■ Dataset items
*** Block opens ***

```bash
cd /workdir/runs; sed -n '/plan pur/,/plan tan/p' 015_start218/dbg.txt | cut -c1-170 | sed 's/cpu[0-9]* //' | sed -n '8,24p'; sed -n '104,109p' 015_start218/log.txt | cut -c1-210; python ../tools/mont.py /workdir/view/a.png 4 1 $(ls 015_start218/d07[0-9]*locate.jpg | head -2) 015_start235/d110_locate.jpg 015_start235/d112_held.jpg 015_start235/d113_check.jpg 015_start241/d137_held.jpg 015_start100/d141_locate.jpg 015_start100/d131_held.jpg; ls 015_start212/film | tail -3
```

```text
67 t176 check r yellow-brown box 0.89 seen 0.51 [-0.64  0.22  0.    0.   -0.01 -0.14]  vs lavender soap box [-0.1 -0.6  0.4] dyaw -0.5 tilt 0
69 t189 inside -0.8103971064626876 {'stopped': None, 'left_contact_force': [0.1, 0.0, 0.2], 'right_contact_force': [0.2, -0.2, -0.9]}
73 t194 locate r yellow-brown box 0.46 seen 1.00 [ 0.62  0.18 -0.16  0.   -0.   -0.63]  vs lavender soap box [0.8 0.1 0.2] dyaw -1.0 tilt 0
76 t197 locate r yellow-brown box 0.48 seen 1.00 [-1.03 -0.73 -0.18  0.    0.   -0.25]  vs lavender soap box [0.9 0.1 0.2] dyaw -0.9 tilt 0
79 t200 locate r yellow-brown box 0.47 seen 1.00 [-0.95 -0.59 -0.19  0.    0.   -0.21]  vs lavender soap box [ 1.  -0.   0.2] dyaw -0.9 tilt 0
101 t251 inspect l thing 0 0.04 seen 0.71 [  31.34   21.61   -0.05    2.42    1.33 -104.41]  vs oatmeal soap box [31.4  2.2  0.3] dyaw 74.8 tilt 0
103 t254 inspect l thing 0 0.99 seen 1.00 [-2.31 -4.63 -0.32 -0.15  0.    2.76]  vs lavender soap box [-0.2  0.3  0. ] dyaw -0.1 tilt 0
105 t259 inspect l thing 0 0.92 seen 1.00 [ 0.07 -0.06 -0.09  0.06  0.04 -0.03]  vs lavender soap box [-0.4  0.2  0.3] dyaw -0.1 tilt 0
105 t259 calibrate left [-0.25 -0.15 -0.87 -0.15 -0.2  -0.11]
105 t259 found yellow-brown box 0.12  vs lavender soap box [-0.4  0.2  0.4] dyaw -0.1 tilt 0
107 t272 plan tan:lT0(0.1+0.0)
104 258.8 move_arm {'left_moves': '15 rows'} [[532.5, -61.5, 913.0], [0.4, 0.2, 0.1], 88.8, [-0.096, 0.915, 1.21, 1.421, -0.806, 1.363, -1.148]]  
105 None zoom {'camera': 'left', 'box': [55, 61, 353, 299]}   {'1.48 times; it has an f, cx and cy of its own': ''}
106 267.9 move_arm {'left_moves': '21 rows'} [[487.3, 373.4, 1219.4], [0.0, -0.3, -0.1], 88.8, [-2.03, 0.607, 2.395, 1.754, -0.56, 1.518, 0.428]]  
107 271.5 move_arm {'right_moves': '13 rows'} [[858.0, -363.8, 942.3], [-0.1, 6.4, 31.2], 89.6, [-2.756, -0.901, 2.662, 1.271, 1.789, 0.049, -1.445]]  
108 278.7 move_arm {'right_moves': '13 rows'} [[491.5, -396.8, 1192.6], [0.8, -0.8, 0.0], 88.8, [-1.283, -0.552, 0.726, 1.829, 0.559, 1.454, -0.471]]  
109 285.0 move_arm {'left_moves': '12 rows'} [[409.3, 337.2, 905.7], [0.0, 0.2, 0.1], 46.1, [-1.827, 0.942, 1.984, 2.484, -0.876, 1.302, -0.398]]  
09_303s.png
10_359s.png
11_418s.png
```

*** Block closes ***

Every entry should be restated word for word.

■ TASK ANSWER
```bash
cd /workdir/runs; sed -n '/plan pur/,/plan tan/p' 015_start218/dbg.txt | cut -c1-170 | sed 's/cpu[0-9]* //' | sed -n '8,24p'; sed -n '104,109p' 015_start218/log.txt | cut -c1-210; python ../tools/mont.py /workdir/view/a.png 4 1 $(ls 015_start218/d07[0-9]*locate.jpg | head -2) 015_start235/d110_locate.jpg 015_start235/d112_held.jpg 015_start235/d113_check.jpg 015_start241/d137_held.jpg 015_start100/d141_locate.jpg 015_start100/d131_held.jpg; ls 015_start212/film | tail -3
```

```text
67 t176 check r yellow-brown box 0.89 seen 0.51 [-0.64  0.22  0.    0.   -0.01 -0.14]  vs lavender soap box [-0.1 -0.6  0.4] dyaw -0.5 tilt 0
69 t189 inside -0.8103971064626876 {'stopped': None, 'left_contact_force': [0.1, 0.0, 0.2], 'right_contact_force': [0.2, -0.2, -0.9]}
73 t194 locate r yellow-brown box 0.46 seen 1.00 [ 0.62  0.18 -0.16  0.   -0.   -0.63]  vs lavender soap box [0.8 0.1 0.2] dyaw -1.0 tilt 0
76 t197 locate r yellow-brown box 0.48 seen 1.00 [-1.03 -0.73 -0.18  0.    0.   -0.25]  vs lavender soap box [0.9 0.1 0.2] dyaw -0.9 tilt 0
79 t200 locate r yellow-brown box 0.47 seen 1.00 [-0.95 -0.59 -0.19  0.    0.   -0.21]  vs lavender soap box [ 1.  -0.   0.2] dyaw -0.9 tilt 0
101 t251 inspect l thing 0 0.04 seen 0.71 [  31.34   21.61   -0.05    2.42    1.33 -104.41]  vs oatmeal soap box [31.4  2.2  0.3] dyaw 74.8 tilt 0
103 t254 inspect l thing 0 0.99 seen 1.00 [-2.31 -4.63 -0.32 -0.15  0.    2.76]  vs lavender soap box [-0.2  0.3  0. ] dyaw -0.1 tilt 0
105 t259 inspect l thing 0 0.92 seen 1.00 [ 0.07 -0.06 -0.09  0.06  0.04 -0.03]  vs lavender soap box [-0.4  0.2  0.3] dyaw -0.1 tilt 0
105 t259 calibrate left [-0.25 -0.15 -0.87 -0.15 -0.2  -0.11]
105 t259 found yellow-brown box 0.12  vs lavender soap box [-0.4  0.2  0.4] dyaw -0.1 tilt 0
107 t272 plan tan:lT0(0.1+0.0)
104 258.8 move_arm {'left_moves': '15 rows'} [[532.5, -61.5, 913.0], [0.4, 0.2, 0.1], 88.8, [-0.096, 0.915, 1.21, 1.421, -0.806, 1.363, -1.148]]  
105 None zoom {'camera': 'left', 'box': [55, 61, 353, 299]}   {'1.48 times; it has an f, cx and cy of its own': ''}
106 267.9 move_arm {'left_moves': '21 rows'} [[487.3, 373.4, 1219.4], [0.0, -0.3, -0.1], 88.8, [-2.03, 0.607, 2.395, 1.754, -0.56, 1.518, 0.428]]  
107 271.5 move_arm {'right_moves': '13 rows'} [[858.0, -363.8, 942.3], [-0.1, 6.4, 31.2], 89.6, [-2.756, -0.901, 2.662, 1.271, 1.789, 0.049, -1.445]]  
108 278.7 move_arm {'right_moves': '13 rows'} [[491.5, -396.8, 1192.6], [0.8, -0.8, 0.0], 88.8, [-1.283, -0.552, 0.726, 1.829, 0.559, 1.454, -0.471]]  
109 285.0 move_arm {'left_moves': '12 rows'} [[409.3, 337.2, 905.7], [0.0, 0.2, 0.1], 46.1, [-1.827, 0.942, 1.984, 2.484, -0.876, 1.302, -0.398]]  
09_303s.png
10_359s.png
11_418s.png
```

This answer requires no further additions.